The fully qualified type names used are:
HTTPTypes.HTTPRequest
HTTPTypes.HTTPResponse
OpenAPIRuntime.HTTPBody
Client middleware
The existing ClientMiddleware
protocol:
public protocol ClientMiddleware: Sendable {
func intercept(
_ request: Request,
baseURL: URL,
operationID: String,
next: @Sendable (Request, URL) async throws -> Response
) async throws -> Response
}
The proposed ClientMiddleware
protocol:
public protocol ClientMiddleware {
func intercept(
_ request: HTTPRequest, // <<< changed
body: HTTPBody?, // <<< added
baseURL: URL,
operationID: String,
next: @Sendable (HTTPRequest, HTTPBody?, URL) async throws -> (HTTPResponse, HTTPBody?) // <<< changed
) async throws -> (HTTPResponse, HTTPBody?) // <<< changed
}
The changes are of the same nature as those to the client transport.
Server transport
The existing ServerTransport
protocol:
public protocol ServerTransport {
func register(
_ handler: @Sendable @escaping (Request, ServerRequestMetadata) async throws -> Response,
method: HTTPMethod,
path: [RouterPathComponent],
queryItemNames: Set<String>
) throws
}
The proposed ServerTransport
protocol:
public protocol ServerTransport {
func register(
_ handler: @Sendable @escaping (HTTPRequest, HTTPBody?, ServerRequestMetadata) async throws -> (HTTPResponse, HTTPBody?), // <<< changed
method: HTTPRequest.Method, // <<< changed
path: String // <<< changed
) throws
}
Notable changes:
The
OpenAPIRuntime.ServerRequestMetadata
type removes itsqueryParameters
property, as it’s not needed as of version 0.2.0, where the query string is decoded directly, instead of receiving the key-value pairs from the transport. We held off the breaking change until 0.3.0, as 0.2.0 did not make breaking changes to the transport and middleware protocols.The
path
parameter is now a string instead of an array of parsed components. The string is the templated URI, for example/pets/{petId}
. This change was made to support #199 path components that are parameters but also have a constant component, and it is up to the server transport implementation to parse the string and pull parameter names from it.Just like client transport, the request and response bodies are passed separately from the request and response metadata types.
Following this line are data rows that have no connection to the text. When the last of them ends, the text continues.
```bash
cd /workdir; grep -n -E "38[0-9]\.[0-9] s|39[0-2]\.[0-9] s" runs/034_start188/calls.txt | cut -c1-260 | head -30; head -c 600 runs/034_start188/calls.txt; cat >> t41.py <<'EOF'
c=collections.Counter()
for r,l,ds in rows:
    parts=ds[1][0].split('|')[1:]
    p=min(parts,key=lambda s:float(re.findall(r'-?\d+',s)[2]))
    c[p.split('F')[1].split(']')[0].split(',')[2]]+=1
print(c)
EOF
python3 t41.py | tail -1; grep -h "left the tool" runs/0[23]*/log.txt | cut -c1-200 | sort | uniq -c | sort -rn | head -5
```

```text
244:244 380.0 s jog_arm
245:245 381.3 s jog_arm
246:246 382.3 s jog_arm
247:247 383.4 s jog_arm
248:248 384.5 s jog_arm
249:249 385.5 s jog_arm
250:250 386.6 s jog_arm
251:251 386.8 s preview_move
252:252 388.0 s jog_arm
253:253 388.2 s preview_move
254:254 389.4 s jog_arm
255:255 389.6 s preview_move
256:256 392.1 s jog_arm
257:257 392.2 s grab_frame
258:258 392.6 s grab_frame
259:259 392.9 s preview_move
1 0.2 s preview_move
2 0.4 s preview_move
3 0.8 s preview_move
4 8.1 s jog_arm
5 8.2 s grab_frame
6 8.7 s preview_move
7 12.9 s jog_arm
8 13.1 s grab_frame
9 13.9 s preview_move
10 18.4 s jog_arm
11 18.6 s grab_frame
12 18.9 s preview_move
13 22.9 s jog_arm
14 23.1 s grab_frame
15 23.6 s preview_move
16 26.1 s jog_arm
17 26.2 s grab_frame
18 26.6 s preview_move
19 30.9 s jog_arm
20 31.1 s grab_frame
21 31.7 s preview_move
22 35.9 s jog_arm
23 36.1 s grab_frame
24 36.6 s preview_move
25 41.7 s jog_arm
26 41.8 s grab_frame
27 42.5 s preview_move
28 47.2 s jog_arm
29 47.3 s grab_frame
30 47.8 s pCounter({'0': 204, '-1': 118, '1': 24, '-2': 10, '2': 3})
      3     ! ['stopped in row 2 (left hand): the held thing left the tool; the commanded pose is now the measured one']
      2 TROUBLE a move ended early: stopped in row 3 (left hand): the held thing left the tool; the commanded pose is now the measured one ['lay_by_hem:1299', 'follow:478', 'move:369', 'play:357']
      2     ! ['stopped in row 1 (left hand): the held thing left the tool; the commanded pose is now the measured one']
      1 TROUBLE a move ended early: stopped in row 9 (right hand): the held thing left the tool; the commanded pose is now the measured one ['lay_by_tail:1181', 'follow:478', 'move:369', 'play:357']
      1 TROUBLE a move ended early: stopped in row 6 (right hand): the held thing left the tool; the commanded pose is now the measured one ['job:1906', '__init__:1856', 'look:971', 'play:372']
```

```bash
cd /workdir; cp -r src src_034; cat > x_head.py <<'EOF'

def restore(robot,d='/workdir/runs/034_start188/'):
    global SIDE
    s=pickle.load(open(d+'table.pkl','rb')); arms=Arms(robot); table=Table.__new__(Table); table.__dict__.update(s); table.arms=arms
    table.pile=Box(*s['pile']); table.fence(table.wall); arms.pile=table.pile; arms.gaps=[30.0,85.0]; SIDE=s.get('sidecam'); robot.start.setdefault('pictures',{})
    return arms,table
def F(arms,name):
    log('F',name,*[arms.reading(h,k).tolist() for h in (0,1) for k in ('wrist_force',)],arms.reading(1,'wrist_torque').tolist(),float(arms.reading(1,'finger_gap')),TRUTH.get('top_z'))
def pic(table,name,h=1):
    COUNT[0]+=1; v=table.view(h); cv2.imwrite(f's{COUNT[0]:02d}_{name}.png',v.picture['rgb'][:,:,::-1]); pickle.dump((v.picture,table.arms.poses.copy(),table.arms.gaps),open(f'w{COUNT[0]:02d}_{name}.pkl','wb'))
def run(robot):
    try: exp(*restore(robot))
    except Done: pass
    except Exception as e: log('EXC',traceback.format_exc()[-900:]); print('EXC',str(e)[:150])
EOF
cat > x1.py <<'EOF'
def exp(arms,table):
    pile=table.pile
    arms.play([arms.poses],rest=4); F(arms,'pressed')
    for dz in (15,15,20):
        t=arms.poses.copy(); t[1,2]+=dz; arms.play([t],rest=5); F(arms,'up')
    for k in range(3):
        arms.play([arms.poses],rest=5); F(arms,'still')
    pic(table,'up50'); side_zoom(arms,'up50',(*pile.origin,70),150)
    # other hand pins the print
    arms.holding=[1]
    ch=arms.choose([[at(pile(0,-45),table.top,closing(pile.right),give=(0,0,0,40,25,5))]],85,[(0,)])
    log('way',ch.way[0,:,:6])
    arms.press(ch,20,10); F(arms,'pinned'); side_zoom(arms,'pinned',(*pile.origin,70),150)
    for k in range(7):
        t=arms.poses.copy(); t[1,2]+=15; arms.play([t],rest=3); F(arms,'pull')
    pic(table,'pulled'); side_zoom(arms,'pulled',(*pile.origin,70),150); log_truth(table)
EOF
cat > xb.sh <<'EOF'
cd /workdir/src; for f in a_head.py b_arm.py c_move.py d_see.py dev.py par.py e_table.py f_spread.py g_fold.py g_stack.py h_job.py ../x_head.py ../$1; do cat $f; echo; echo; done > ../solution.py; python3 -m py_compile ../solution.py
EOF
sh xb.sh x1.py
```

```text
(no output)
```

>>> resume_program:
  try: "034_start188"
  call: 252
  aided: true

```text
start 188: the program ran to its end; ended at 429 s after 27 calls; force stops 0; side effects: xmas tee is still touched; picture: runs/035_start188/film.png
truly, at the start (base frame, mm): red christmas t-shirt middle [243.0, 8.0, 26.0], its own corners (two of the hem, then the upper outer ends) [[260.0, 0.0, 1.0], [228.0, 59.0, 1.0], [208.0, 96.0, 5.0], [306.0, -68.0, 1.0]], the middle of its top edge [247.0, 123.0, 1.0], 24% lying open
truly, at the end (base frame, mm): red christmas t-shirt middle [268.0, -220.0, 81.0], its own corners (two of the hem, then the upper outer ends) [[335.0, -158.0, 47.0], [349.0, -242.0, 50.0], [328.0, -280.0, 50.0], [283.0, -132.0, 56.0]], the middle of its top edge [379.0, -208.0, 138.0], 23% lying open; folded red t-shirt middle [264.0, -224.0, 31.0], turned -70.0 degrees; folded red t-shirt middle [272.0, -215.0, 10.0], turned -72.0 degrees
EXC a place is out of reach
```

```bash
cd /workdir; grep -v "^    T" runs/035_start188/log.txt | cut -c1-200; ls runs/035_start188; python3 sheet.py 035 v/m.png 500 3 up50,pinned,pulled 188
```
The fully qualified type names used are:
HTTPTypes.HTTPRequest
HTTPTypes.HTTPResponse
OpenAPIRuntime.HTTPBody
Server middleware
The existing ServerMiddleware
protocol:
public protocol ServerMiddleware: Sendable {
func intercept(
_ request: Request,
metadata: ServerRequestMetadata,
operationID: String,
next: @Sendable (Request, ServerRequestMetadata) async throws -> Response
) async throws -> Response
}
The proposed ServerMiddleware
protocol:
public protocol ServerMiddleware {
func intercept(
_ request: HTTPRequest, // <<< changed
body: HTTPBody?, // <<< added
metadata: ServerRequestMetadata,
operationID: String,
next: @Sendable (HTTPRequest, HTTPBody?, ServerRequestMetadata) async throws -> (HTTPResponse, HTTPBody?) // <<< changed
) async throws -> (HTTPResponse, HTTPBody?) // <<< changed
}
The changes are of the same nature as those to client transport, client middleware, and server transport.
API stability
The users of concrete transport and middleware implementations will not have to make any changes, only the implementors of transports and middlewares will need to adapt their packages to work with the new currency types.
Future directions
Nothing beyond the same point about the async writer pattern from SOAR-0004.
Alternatives considered
Not adopting the package
An alternative here is to do nothing and not adopt the new package, however since the common HTTP types work so similarly to the types we had to maintain, it was never seriously considered not to take advantage of the common types. While the package is new right now, we expect wider adoption throughout the ecosystem in the coming years, at which point having our own currency types for HTTP requests and responses might be the exception rather than the rule.